説明変数 x と目的変数 y の間で回帰モデルやクラス分類モデルを構築するとき、いろいろな回帰分析手法やクラス分類手法があります。x のすべての特徴量が平等に重要な場合もあれば、x の中に重要な特徴量もあり重要でないノイズのような特徴量もある場合もあります。後者のとき、特徴量の重要度を考慮することで、より的確なモデルを構築できると考えられます。ただ回帰分析手法やクラス分類手法の中には、特徴量の重要度が考慮されていない手法があります。代表的な例としては、ガウシアンカーネルを使用したときのサポートベクターマシン (Support Vector Machine, SVM) やサポートベクター回帰 (Support Vector Regression, SVR) です。
ガウシアンカーネルを使用した SVM も SVR も非線形の手法ですが、サンプル間のユークリッド距離に基づくため、特徴量の重要度は考慮されていません。ガウス過程回帰 (Gaussian Process Regression, GPR) も、使用するカーネル関数の種類によっては特徴量の重要度を考慮できません (例えばガウシアンカーネル)。
ただ、経験された方もいらっしゃると思いますが、ガウシアンカーネルを使用した時の SVM や SVR や GPR の結果が、他の特徴量の重要度を考慮した手法より良好になることも多くあります。
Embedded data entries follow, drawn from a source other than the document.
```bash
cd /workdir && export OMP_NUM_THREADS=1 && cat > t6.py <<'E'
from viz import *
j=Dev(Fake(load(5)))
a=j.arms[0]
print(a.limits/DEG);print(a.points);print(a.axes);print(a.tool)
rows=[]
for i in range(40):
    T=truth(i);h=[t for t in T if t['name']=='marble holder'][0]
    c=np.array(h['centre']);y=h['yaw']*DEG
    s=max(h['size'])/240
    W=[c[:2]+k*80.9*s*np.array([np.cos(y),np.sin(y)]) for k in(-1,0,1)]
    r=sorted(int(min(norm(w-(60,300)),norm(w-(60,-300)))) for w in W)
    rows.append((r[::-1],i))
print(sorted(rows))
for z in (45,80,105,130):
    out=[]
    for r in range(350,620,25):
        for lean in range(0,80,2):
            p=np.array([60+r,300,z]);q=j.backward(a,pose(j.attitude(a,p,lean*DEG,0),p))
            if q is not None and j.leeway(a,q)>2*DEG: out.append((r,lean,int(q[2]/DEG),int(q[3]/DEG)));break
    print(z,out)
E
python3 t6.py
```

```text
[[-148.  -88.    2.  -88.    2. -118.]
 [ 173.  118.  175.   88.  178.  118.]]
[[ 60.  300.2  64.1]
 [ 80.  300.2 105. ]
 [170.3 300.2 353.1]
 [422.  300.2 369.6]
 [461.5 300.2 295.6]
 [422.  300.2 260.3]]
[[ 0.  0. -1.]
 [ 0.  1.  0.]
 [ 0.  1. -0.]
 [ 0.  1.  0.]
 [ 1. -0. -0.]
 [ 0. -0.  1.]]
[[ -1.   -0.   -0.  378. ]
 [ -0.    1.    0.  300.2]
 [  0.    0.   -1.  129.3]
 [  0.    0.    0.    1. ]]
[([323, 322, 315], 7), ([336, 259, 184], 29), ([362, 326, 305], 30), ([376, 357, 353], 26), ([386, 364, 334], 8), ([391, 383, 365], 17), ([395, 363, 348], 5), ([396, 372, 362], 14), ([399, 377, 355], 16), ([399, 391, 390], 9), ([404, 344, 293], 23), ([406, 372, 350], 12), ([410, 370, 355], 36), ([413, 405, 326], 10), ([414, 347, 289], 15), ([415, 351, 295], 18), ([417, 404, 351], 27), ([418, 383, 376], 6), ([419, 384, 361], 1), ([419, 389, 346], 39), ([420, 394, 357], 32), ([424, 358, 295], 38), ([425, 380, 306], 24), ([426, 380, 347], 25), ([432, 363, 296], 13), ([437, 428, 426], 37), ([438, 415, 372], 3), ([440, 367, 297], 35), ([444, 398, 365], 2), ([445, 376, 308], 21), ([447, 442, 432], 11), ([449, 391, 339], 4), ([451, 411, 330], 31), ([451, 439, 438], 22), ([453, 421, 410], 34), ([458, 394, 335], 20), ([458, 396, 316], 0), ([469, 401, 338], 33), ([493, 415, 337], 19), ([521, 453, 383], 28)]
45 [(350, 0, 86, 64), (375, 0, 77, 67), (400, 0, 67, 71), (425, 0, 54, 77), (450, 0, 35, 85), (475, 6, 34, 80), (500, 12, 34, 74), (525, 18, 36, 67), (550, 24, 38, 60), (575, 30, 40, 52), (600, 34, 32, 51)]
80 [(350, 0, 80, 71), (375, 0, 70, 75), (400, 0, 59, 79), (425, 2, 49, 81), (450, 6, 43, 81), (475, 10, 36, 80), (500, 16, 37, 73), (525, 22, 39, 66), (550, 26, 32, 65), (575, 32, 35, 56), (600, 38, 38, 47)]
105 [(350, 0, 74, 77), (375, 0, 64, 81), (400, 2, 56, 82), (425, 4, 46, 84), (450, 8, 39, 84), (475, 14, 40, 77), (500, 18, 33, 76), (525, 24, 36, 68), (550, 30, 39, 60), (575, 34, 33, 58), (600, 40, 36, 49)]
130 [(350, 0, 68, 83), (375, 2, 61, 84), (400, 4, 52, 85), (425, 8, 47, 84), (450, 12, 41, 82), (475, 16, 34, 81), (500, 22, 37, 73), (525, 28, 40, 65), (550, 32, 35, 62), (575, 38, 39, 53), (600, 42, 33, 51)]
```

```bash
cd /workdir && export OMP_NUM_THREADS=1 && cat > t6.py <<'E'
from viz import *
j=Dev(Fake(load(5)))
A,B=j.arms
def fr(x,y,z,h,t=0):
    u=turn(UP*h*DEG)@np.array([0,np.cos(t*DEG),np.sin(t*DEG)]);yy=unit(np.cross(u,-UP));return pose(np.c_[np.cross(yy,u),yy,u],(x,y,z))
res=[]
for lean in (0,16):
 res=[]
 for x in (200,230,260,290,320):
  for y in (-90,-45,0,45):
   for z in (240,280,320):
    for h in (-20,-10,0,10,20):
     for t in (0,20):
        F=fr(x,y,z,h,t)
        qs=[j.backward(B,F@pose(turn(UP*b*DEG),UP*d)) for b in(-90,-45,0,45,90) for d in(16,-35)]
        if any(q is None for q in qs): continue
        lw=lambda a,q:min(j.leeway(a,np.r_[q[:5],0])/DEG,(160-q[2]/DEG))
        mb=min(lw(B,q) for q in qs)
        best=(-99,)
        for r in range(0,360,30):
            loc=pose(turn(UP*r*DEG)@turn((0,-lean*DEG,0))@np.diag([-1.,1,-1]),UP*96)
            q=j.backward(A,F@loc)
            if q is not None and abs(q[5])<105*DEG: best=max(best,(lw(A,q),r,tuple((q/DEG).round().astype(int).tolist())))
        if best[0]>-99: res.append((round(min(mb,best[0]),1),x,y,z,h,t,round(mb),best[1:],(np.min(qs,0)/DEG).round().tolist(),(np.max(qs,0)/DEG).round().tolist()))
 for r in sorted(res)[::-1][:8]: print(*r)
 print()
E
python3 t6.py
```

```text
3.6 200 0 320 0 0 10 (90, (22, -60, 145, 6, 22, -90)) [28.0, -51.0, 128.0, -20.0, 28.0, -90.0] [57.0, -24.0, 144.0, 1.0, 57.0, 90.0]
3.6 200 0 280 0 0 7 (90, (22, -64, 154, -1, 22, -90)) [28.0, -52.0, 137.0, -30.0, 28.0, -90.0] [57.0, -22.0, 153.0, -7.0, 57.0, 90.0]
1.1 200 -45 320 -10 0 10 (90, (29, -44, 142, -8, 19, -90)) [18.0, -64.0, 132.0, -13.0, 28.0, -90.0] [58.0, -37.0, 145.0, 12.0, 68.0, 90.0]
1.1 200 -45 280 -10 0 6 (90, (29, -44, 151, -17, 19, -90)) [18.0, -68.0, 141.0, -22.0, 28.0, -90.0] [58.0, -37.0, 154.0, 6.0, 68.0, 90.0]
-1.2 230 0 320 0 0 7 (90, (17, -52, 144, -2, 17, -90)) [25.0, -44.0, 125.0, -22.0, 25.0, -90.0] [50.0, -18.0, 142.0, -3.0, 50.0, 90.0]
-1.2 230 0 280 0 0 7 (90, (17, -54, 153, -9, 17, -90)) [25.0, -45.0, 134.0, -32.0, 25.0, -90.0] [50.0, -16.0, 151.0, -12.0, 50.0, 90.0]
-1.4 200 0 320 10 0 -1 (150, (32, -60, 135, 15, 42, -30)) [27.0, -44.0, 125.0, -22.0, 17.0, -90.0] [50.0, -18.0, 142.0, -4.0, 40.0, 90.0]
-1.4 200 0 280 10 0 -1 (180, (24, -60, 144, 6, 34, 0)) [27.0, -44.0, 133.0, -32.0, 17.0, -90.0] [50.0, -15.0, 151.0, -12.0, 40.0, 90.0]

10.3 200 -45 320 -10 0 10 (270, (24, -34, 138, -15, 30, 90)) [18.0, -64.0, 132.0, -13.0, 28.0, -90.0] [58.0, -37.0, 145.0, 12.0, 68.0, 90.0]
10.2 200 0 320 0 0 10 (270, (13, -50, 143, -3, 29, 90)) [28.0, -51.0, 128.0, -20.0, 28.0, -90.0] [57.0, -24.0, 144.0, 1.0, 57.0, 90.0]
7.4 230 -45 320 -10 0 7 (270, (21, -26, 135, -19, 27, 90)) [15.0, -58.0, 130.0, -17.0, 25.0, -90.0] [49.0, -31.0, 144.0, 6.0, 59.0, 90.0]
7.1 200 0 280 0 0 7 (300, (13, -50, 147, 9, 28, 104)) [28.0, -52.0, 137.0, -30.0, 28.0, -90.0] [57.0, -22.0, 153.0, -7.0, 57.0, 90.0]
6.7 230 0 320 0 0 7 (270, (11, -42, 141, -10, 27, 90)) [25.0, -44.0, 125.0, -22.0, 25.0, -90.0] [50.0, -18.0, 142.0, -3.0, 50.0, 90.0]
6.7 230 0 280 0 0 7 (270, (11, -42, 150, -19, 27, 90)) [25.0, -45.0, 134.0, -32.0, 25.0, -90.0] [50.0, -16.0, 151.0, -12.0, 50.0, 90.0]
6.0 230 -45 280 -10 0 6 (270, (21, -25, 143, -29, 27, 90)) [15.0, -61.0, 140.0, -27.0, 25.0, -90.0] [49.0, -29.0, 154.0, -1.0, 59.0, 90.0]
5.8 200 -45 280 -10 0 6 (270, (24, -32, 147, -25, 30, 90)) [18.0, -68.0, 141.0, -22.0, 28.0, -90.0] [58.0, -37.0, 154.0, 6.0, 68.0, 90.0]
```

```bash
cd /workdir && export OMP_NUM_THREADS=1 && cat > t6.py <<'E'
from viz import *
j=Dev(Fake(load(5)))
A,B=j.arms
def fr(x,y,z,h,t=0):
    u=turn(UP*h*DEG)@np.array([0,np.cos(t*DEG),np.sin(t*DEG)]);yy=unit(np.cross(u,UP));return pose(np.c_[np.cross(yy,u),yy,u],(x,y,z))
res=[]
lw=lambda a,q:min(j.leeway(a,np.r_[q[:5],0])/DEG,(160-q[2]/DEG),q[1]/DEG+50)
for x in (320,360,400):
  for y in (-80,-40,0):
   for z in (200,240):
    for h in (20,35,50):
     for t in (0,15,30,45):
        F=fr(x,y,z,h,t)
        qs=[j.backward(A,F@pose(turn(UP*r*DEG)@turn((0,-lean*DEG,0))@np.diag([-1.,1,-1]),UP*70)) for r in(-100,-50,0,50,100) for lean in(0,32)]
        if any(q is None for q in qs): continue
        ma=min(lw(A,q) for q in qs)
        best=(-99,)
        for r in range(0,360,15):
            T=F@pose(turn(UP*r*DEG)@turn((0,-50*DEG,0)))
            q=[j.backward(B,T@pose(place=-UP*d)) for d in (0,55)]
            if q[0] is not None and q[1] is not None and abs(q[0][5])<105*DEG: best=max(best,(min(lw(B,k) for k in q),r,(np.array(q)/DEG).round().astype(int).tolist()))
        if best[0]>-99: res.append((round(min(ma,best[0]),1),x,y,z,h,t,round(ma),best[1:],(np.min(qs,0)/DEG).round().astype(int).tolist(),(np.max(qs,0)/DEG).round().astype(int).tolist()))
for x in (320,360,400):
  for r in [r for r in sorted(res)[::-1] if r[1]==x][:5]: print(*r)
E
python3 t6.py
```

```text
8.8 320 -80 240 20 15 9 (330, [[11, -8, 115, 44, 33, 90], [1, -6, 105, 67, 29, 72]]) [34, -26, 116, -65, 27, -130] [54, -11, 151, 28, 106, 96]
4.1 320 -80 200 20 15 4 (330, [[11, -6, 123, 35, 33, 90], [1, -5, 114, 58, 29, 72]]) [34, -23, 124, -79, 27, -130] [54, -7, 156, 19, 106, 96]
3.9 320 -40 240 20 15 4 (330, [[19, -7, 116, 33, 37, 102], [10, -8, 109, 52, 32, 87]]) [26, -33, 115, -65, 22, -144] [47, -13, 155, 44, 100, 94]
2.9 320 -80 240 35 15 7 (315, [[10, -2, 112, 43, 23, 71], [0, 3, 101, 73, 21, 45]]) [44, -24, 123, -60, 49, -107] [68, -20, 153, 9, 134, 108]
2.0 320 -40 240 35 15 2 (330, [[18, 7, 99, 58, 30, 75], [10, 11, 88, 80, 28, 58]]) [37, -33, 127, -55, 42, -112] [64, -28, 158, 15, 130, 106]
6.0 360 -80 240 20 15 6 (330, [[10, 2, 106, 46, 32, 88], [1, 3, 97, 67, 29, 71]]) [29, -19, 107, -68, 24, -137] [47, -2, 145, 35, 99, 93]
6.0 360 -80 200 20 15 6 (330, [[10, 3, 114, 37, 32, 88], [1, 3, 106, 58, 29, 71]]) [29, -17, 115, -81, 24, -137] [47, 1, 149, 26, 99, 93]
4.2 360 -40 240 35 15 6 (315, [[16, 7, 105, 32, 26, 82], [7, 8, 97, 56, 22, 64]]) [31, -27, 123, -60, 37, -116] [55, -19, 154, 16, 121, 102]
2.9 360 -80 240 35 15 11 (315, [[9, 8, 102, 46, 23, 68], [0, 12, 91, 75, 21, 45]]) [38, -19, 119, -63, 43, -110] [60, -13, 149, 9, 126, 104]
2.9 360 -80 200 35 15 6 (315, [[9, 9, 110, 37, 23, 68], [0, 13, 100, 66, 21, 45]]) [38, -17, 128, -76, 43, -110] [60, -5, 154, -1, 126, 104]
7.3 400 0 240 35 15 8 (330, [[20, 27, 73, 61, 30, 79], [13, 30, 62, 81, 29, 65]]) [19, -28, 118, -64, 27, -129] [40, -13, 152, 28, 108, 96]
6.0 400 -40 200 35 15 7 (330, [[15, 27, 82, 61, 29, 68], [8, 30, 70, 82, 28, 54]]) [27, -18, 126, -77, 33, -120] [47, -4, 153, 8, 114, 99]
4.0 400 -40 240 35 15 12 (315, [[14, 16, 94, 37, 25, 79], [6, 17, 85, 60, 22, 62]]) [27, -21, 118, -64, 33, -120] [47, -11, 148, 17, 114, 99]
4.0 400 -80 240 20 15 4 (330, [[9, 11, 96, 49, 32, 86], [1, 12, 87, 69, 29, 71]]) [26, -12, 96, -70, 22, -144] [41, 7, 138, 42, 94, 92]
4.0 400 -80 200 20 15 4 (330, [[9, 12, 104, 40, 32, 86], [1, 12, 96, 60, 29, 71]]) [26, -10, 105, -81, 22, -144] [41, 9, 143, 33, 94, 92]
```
特徴量の重要度を考慮しない手法でも、予測的なモデルを構築することができます。
そもそも、特徴量の重要度とはいえ、それが特徴量の真の重要性を表しているとは限りません。今あるデータセットに合うように特徴量の重要度が割り当てられるため、オーバーフィッティングをしている可能性も考えられます。特に、サンプル数が小さいときにはオーバーフィッティングしやすい状況にあり、偶然の相関によって特徴量の重要度が割り当てられる可能性も高いです。このような状況のとき、各特徴量を平等に扱うことで、オーバーフィッティングを低減しているともいえます。
特徴量の重要度を考慮したほうがよいかどうかはデータセットによって異なります。そのため特徴量の重要度を考慮できる手法だけでなく考慮できない手法も含めて、モデル構築やモデルの予測精度の評価を検討するとよいでしょう。
以上です。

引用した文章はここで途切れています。